In some cases, gold is used as a method of storing black money – funds that should have been taxed or that have been obtained through illegal activities.

Legitimate gold owners might struggle to prove the source of their gold if it is inherited, for example, so this could deter them from wanting to deposit the metal for fear that they might be questioned or come under the scrutiny of tax authorities.

Many Indians would be reluctant to melt down their gold, which would be required for the gold monetisation plan, Mr Jain adds. There would also be the hassle of having to test the purity of the gold, he points out.

There are others more optimistic about the plan.

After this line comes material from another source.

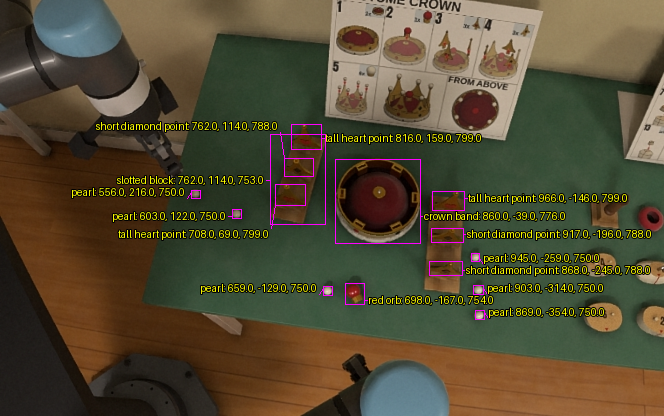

Somasundaram PR, the managing director for India at the World Gold Council, says that the plan demonstrates “a practical approach” by India.

“Once the incentive framework falls into place to the satisfaction of the banks, customers and others, we will own a uniquely Indian plan that allows gold to become a dynamic, fungible asset in the hands of gold savers with significant benefits to the economy,” he says.

He adds that there has long been a “need to go beyond duty cuts and artificial regulatory limitations on demand and instead focus on holistic solutions” in India.

“Demand for gold cannot be wished away by supply curbs. It is imperative to nurture the savings mindset embedded in households through gold accumulation, and then use it to enhance savings, putting it to work for the economy.”

Rahul, meanwhile, plans to keep investing in gold and keep it at home, which he considers one of the safest ways of storing his finances.

“I’ll keep buying gold,” he says. “The sky’s the limit.”